Investors exposed their positive feelings about the efforts of Vietnam after its accession to the WTO and made frank expressions about its existing shortcomings at the Vietnam Business Forum held in Hanoi on May 30.
Initial progresses
Mr Sin Foong Wong, International Financial Corporation’s Country Manager in Vietnam, remarked: after half a year being a full member of the WTO, Vietnam has proven to the world that it remains a quick-growing economy. Vietnam has been ready to set up a fair playground for all businesses of any economic sector. Several laws like the Enterprise Law and Investment Law help resolve difficulties for investors and basically satisfy the WTO commitment implementation.
An annual survey result released at the forum by Jana External Trade Organisation (Jetro) showed that the investment cost in Vietnam was lower than that in other countries. Especially, up to 60 per cent of Japanese companies doing business in Vietnam think the cost in the country is lower than that in China - the largest rival of Japanese production companies in ASEAN region.
Jetro said Vietnam had made progresses in lowering office leasing rates, container transportation, international telecom charge, and power bills. The result showed that 82.4 per cent of Japanese companies in Vietnam planned to expand investment in Vietnam while new Japanese investors also wanted to move their partial production asses from China or extend their production to a third country. Investors thought Vietnam was one of the two best destinations in Asia.
Existing shortcomings
Co-chairman of Vietnam Business Forum, Mr Martin Rama, Acting Director of the World Bank in Vietnam, affirmed: Vietnam has made many successes in its economic development and has been recognised by the international community but when it integrated more deeply into the global economy, Vietnam had to solve more difficult issues.
Firstly, all investors are specially concerned about the human resource development. This is a “hotspot” affecting the FDI capital attraction in Vietnam.
Mr Alain Cany, Chairman of the European Chamber of Commerce (EuroCham) in Vietnam, analysed: The shortage of high-quality human resources and the fast inflation of salary rate forced many companies to seek and recruit their employees from other ASEAN nations. This is a potential risk for the instability of the business environment in Vietnam. Mr Alain said EuroCham pledged to be a “locomotive” to attract financial funds to further focus on human resource, education and training in Vietnam.
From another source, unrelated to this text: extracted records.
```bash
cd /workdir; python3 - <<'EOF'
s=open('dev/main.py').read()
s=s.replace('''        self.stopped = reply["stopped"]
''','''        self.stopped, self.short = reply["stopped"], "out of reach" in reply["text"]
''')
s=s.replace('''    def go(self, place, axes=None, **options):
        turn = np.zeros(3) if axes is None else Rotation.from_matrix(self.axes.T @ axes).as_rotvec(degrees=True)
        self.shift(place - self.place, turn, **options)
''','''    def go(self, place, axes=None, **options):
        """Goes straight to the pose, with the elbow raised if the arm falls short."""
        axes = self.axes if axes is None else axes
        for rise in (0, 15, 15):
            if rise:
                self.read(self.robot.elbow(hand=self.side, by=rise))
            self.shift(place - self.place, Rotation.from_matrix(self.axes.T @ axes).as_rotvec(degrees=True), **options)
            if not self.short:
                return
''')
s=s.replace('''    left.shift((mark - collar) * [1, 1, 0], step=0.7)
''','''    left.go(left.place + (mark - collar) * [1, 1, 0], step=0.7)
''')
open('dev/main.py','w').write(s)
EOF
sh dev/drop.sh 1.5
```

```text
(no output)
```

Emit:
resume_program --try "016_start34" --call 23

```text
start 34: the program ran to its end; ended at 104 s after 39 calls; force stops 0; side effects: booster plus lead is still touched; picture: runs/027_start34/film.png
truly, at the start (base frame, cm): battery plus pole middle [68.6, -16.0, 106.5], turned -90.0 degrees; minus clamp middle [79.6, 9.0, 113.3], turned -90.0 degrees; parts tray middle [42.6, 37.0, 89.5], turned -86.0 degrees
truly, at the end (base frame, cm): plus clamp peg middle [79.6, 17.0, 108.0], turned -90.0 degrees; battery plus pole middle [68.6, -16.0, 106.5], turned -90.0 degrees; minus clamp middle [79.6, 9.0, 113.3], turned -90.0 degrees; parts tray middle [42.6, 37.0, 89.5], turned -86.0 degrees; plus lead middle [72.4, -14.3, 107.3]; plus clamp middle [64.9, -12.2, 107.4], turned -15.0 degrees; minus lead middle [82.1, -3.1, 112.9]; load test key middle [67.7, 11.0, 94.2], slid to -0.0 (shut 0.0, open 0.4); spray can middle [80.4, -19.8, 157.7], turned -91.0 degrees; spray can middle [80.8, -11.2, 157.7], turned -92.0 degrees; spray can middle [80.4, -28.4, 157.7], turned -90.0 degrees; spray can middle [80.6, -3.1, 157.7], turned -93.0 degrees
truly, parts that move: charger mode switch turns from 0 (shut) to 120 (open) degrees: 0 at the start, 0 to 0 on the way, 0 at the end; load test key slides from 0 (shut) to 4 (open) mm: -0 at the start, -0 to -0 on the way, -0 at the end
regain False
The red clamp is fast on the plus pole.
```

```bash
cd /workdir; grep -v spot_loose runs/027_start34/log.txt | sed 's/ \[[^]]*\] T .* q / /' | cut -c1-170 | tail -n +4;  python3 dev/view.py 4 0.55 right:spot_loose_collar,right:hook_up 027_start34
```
One of the current burning issues is investors worry about the difficulty in seeking qualified employees. Mr Andrew Curric, Chairman of Australian Chamber of Commerce and Industry (Auscham) in Vietnam, worried “The economic growth and new career opportunities on the labour market are positive for Vietnam but the businesses are encountering with challenges in recruiting qualified employees, especially Auscham members which focus on complicated manufacturing and high-grade services.”
Auscham proposed the Vietnamese Government to review the 3 per cent cap on the number of foreign employees a company can hire because it restricts the transfer of new technology and skill sets from abroad to Vietnamese workers. Regarding this issue, the Ministry of Labour, War Invalids and Social Affairs is revising the amendments to the t Decree 93/2005/ND-CP to resolve the concern of the 3 per cent foreign employee cap.
Ms Jocelyn Tran of American Chamber of Commerce (Amcham), also shared the above viewpoint and added that the human resource is the special factor directly affecting the FDI capital attraction in all aspects, either industry or high tech. To improve the efficiency of both quantity and quality of high quality labour force, the Vietnamese Government should “open up the door” for foreign-invested education units. On the other hand, it is necessary to build the relationship between the labourer, manager and government.
Secondly, Vietnam needs to quickly and strongly prevent corruption. Corruption remains an incurable disease of Vietnam, said Ms Jocelyn Tran. Especially, when the ODA capital sources for Vietnam are on the rise; such scandals like PMU18 in the infrastructure construction field make investors worry.
The bidding process and project implementation in Vietnam are still operated under the obsolete “give and take” mechanism, especially in the public service field, Mr Rama emphasised. The competition in bidding is not strong enough and many even think that the competition is unreal. This will trigger a gap between the donors and Vietnam.
“Prevention is better than cure.” Ms Jocelyn said the efforts in preventing corruption and the Vietnamese Prime Minister’s signing on “Anticorruption Action Plan for Asia-Pacific region” have, to a certain extent, “calmed down” investors.
Thirdly, Vietnam should continue resolving problems reflected in the past time, such as transparency in ODA capital use, infrastructure construction and WTO commitment, Investment Law and Enterprise Law implementation and administrative reform.
The overloaded operation at seaports and the monopoly of the electrical sector are the “threats to FDI” of Vietnam. The participation of private sector in the power sector is necessary, Amcham recommended. On the other hand, the Government also needs to add more efforts to develop overland infrastructure system.